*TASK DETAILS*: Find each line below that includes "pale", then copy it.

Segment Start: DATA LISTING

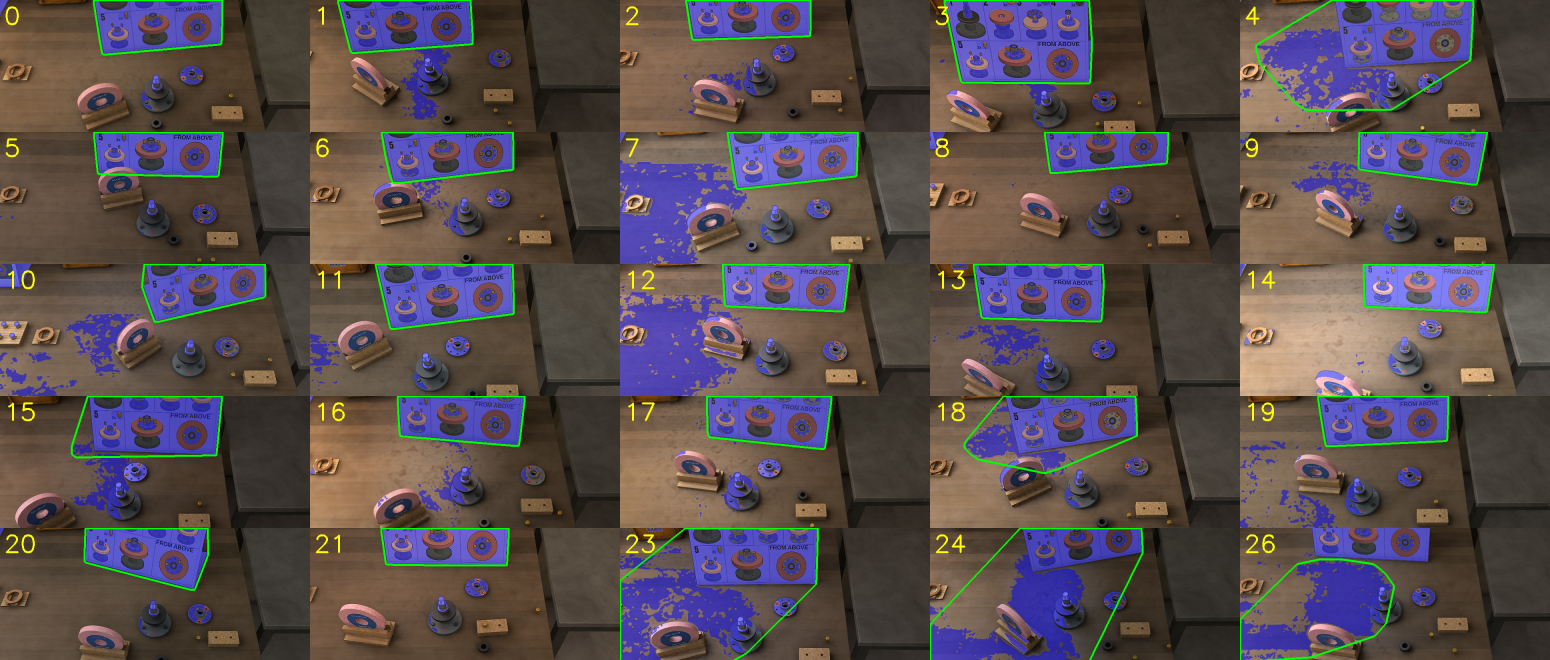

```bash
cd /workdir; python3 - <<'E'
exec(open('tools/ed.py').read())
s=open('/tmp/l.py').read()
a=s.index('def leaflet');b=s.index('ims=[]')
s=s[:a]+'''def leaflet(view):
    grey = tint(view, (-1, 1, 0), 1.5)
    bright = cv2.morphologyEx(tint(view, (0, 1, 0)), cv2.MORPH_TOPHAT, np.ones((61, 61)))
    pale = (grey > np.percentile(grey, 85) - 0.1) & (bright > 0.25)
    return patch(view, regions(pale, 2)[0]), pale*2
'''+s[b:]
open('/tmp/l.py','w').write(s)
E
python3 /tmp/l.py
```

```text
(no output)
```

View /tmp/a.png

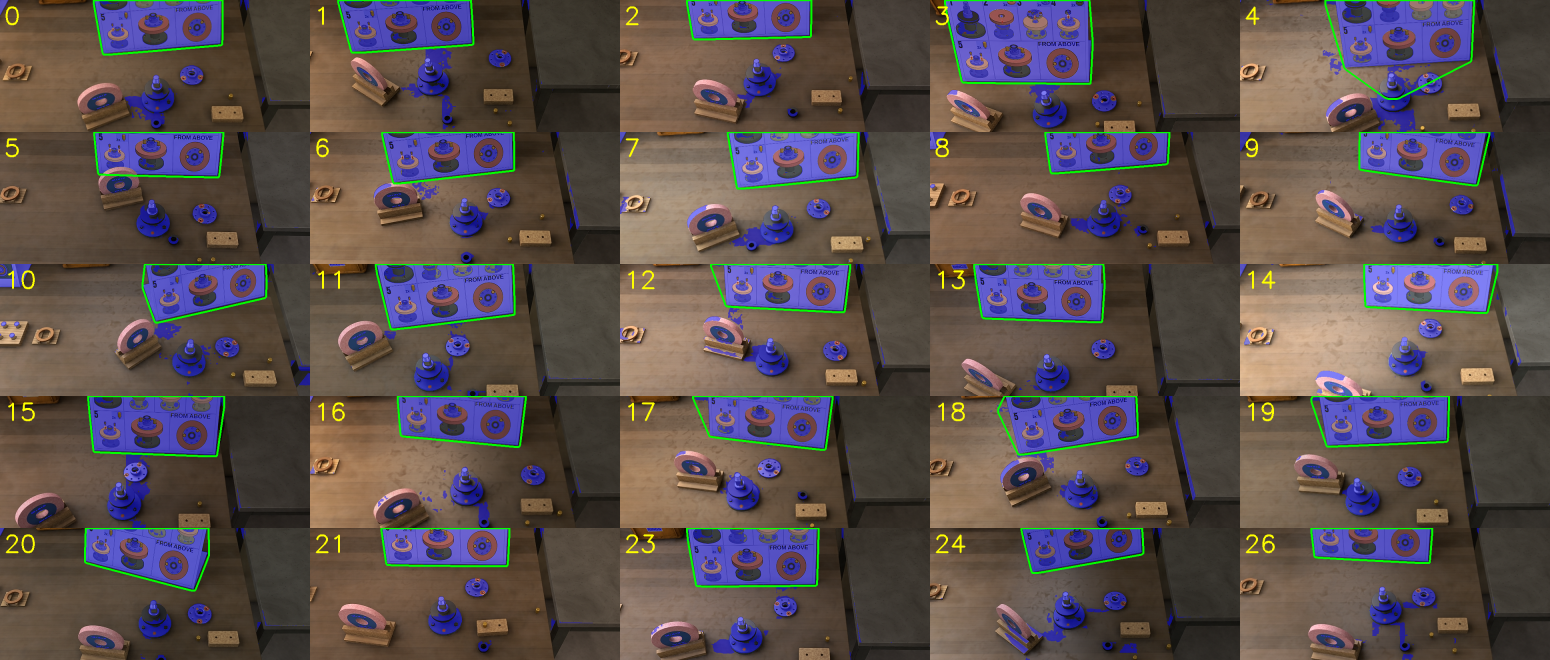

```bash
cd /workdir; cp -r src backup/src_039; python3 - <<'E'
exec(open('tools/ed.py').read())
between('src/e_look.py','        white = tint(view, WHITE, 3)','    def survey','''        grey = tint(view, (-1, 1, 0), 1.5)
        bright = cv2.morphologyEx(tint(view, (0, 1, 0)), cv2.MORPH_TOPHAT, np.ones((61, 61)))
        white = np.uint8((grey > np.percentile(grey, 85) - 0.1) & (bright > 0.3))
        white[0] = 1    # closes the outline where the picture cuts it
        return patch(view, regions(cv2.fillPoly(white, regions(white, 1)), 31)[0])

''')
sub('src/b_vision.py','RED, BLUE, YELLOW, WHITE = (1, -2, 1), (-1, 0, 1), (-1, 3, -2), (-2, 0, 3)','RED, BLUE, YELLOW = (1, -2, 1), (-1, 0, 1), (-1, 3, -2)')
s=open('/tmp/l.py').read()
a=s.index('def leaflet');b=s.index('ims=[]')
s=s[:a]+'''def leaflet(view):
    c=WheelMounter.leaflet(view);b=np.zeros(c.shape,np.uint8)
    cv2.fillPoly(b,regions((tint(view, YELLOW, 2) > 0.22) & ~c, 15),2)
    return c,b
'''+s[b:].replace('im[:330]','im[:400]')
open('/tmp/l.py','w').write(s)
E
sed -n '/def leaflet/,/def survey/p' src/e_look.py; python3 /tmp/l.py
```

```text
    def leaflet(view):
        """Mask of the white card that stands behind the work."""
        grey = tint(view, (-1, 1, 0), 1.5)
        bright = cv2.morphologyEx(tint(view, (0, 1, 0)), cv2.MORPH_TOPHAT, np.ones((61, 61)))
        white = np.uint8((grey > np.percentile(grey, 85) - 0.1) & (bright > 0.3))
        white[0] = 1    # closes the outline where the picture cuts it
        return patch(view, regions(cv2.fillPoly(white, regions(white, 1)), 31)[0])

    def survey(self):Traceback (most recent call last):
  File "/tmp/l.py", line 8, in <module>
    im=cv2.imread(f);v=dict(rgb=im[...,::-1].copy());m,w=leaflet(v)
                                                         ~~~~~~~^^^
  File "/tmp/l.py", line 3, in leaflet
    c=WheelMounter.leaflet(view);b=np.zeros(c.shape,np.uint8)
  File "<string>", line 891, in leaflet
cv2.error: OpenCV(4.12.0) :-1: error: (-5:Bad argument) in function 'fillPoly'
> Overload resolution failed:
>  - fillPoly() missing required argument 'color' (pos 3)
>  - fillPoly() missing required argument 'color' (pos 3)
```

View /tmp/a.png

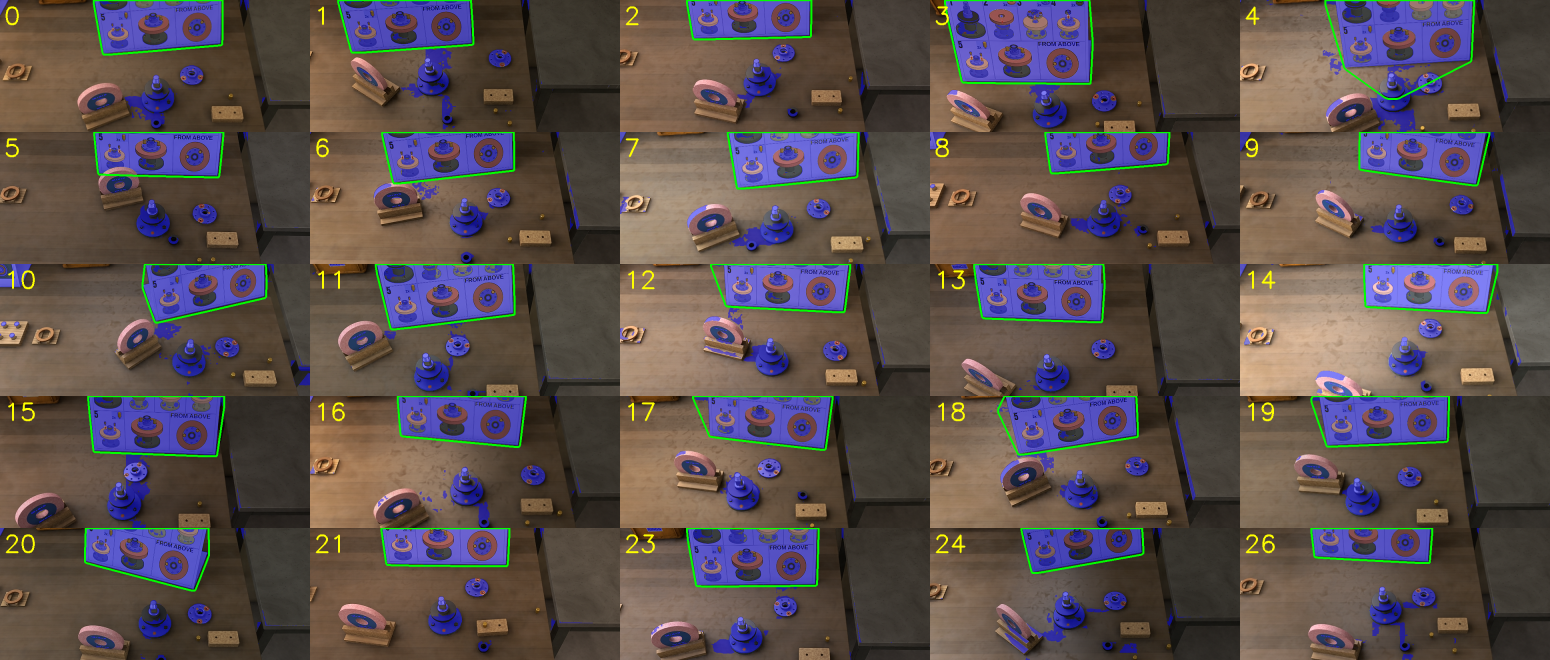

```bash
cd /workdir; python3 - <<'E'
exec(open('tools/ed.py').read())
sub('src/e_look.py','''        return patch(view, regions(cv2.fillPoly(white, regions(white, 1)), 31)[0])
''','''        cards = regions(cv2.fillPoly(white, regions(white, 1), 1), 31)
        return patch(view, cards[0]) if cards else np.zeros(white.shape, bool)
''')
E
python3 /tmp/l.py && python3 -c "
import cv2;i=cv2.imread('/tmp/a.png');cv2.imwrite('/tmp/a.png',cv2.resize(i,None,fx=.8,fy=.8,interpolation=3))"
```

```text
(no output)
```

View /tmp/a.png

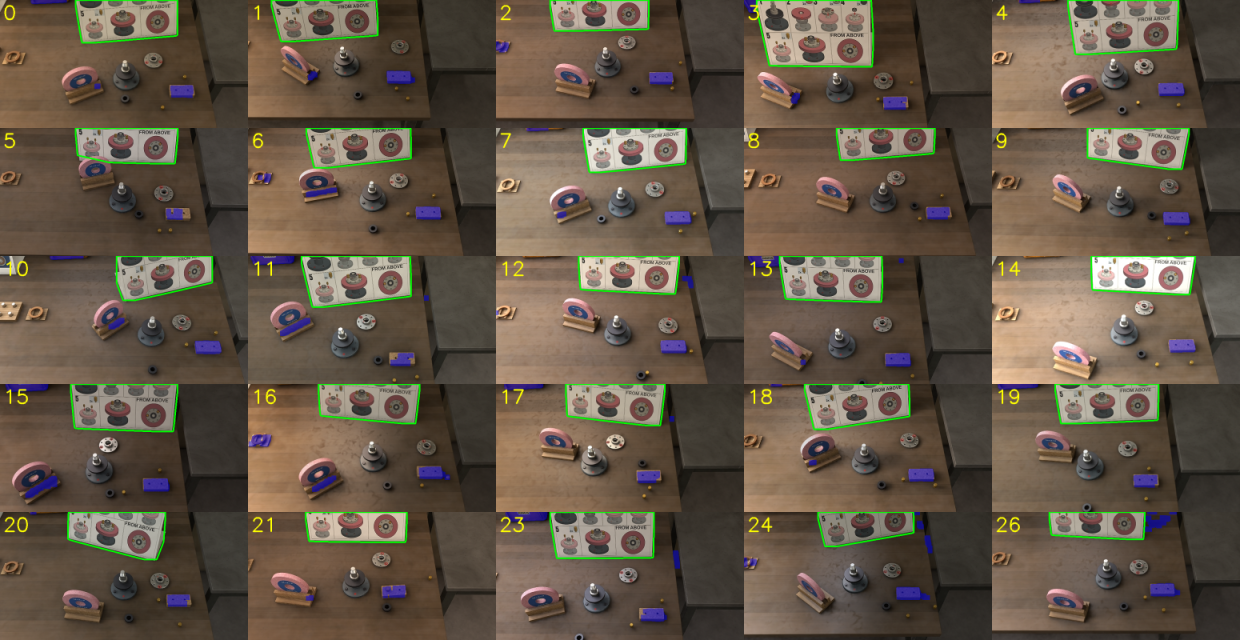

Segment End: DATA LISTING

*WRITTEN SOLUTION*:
    pale = (grey > np.percentile(grey, 85) - 0.1) & (bright > 0.25)
    return patch(view, regions(pale, 2)[0]), pale*2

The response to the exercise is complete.